Historic inn in Michigan, United States

The Sheldon Inn was a two-story apartment building located at 44134 Michigan Avenue, in Sheldon Corners in Canton Township, Michigan. It was built in 1825, and previously used as a single-family home and a travelers' inn. It was listed on the National Register of Historic Places in 2000. It was demolished in 2021.

==History==
The Sheldon Inn was built by Timothy and Rachel Sheldon. The couple moved from Monroe County, New York, with all their possessions in a wagon. They had intended to settle further to the west, but when they camped for the night on the Chicago Road, two days from Detroit, they were impressed with the surrounding area and decided to settle there in Canton Township. On June 6, 1825, the couple purchased 160 acre near their overnight camping spot, including the property on which this building now sits. They were the third landowners in Sheldon Township, filing their claim only a week after the first two.

The Sheldons built a Greek Revival home on their land, and the building almost immediately became an inn, serving the influx of travellers and settlers spreading westward from Detroit. The Sheldons farmed the surrounding land, and soon the hamlet of Sheldon Corners grew around the inn. Sheldon's Corners soon became a thriving community, helped in part by the 1829 establishment of South Territorial Road (now Geddes Road), which began at Sheldon's Corners. South Territorial was established by legislative act, reading in part:

Be it enacted by the Legislative Council of the Territory of Michigan, That there shall be a territorial road laid out and established commencing in the Chicago Road, at or near the Inn of Timothy S. Sheldon, in the township of Plymouth, in the county of Wayne, thence west on the most direct and eligible route, through the village of Ann Arbor, by Samuel Clements' to Grand River, where the St. Joseph Trail crosses the same, and also through the Coghwagiac and Grand praries, thence westerly on the most eligible route to, or near the Paw Paw, to the mouth of the St. Joseph River of Lake Michigan...

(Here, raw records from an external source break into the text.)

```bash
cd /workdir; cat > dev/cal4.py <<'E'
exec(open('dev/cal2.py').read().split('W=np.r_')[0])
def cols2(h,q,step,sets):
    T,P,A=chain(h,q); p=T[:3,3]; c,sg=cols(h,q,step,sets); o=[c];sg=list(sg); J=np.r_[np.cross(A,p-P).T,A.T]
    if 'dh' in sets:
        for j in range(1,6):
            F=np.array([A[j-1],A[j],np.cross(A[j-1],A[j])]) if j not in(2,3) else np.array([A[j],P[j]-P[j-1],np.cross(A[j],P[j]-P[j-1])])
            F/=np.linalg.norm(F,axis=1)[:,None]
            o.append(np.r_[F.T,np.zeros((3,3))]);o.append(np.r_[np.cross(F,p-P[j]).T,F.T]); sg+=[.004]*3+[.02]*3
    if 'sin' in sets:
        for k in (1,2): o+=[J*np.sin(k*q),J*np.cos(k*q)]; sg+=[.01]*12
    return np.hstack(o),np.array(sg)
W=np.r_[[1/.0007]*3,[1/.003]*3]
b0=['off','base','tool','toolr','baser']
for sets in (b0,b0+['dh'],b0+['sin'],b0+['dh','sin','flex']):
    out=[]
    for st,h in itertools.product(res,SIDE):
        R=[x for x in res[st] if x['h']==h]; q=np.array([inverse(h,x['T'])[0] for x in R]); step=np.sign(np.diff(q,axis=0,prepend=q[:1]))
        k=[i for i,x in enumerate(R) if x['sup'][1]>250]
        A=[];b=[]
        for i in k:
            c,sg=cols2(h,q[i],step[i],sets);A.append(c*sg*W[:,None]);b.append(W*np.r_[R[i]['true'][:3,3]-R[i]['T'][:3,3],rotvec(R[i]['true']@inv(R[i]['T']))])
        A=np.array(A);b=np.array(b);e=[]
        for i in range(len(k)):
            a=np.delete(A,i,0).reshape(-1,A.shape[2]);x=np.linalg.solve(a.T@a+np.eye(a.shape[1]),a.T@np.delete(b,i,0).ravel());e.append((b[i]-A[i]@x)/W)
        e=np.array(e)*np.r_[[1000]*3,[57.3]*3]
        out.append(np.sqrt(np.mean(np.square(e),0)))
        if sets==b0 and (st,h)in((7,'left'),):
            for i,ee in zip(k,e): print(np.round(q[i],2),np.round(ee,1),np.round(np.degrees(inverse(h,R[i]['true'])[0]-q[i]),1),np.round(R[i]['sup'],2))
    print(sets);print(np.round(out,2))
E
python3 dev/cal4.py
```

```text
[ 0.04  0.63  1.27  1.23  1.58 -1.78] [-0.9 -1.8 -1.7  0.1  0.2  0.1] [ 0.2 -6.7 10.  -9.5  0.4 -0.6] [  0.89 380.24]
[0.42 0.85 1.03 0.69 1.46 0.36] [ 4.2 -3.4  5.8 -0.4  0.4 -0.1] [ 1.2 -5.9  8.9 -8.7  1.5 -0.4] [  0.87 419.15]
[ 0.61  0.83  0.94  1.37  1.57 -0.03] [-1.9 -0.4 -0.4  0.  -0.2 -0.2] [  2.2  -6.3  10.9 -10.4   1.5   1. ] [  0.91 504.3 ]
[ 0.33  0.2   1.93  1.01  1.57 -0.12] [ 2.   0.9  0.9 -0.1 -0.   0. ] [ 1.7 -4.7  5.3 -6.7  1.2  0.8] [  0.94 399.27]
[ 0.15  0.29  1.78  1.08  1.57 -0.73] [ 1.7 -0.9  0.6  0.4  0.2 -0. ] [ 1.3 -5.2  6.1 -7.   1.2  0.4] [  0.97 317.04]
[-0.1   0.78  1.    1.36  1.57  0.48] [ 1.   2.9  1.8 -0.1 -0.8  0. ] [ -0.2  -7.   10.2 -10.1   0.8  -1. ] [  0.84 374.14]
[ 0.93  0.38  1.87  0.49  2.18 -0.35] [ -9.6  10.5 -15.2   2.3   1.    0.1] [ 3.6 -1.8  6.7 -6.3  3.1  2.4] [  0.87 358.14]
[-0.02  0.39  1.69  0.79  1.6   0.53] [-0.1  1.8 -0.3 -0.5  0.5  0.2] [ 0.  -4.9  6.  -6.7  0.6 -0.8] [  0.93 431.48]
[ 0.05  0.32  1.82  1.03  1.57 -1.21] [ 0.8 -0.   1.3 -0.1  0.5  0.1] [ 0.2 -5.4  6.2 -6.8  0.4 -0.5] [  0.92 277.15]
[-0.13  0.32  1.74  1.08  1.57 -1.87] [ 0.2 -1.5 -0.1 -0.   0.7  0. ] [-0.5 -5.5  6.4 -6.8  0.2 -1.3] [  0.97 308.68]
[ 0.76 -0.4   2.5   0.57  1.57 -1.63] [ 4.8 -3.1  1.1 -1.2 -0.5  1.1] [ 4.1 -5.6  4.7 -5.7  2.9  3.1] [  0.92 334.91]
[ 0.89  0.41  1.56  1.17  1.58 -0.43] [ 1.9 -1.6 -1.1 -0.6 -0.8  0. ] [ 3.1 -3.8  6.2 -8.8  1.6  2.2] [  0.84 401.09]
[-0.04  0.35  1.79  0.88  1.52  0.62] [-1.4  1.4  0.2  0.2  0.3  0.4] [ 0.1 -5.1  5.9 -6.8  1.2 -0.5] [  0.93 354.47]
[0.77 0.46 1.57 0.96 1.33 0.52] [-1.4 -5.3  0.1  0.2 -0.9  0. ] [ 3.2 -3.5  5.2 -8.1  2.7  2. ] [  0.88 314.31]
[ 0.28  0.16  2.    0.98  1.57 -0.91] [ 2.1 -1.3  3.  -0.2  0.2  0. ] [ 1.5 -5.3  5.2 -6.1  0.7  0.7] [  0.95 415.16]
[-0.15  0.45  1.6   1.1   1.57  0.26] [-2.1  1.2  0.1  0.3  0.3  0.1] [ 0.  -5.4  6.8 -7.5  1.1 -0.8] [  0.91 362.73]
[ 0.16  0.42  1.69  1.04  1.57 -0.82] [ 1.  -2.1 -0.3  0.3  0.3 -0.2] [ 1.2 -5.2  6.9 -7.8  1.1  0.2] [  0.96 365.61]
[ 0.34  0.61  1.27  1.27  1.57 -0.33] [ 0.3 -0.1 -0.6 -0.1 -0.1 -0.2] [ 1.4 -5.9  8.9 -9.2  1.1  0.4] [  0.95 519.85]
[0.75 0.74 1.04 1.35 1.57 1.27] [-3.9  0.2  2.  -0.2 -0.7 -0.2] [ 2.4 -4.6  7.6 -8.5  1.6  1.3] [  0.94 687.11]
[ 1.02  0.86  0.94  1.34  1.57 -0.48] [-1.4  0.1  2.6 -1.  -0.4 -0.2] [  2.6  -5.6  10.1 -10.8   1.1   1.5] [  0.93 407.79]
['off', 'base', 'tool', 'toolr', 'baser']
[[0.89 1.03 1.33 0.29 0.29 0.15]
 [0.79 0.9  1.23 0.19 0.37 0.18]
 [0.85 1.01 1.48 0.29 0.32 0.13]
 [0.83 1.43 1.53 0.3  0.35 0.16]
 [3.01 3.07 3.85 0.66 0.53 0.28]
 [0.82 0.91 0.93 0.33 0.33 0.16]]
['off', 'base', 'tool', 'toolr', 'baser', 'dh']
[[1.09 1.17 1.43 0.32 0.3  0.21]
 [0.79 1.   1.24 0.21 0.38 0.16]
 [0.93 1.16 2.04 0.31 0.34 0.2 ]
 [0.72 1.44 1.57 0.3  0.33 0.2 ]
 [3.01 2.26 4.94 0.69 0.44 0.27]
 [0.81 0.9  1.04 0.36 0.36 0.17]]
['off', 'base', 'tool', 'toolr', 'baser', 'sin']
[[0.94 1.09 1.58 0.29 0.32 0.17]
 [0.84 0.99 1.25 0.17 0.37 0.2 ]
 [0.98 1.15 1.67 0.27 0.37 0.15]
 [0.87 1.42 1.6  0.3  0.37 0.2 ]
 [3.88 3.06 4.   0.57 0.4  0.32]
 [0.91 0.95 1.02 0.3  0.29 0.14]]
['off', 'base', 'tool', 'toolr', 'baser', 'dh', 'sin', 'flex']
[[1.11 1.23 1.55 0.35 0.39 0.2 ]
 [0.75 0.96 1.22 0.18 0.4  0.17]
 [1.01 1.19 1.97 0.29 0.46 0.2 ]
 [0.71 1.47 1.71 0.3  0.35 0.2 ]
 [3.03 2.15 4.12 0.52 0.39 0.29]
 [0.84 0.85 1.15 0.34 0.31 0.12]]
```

In 1830, Timothy Sheldon became postmaster of the area's post office, and the next year, Rachel Sheldon purchased an additional 80 acre adjacent to this property. The hamlet eventually boasted a log schoolhouse, two general stores, two churches, a cemetery, a cobbler and three blacksmiths.

The Sheldons added a one-story wing to the house in the 1830s for an unmarried sister. Timothy Sheldon served as a state legislator in 1839 and Director of the Poor in 1841 and 1845. The ownership of the Sheldon Inn eventually passed to Charles Sines, Timothy Sheldon's nephew, who sold the house to Charles and Anne Morton c. 1890.

The former Sheldon Inn was turned into a two-unit apartment building. The building was demolished in January 2021 as part of a parking lot expansion.

==Description==
The Sheldon Inn was a two-story, side-gable Greek Revival house located on a 1/4 acre lot, and sitting a few feet behind what was once its original location. The house had been altered since its construction, but still exhibited the Greek Revival cornice return detail on the side gable. It had an 1830s one-story addition, and a porch running the width of the house that was added in the 1930s. Two small additions were located in the rear.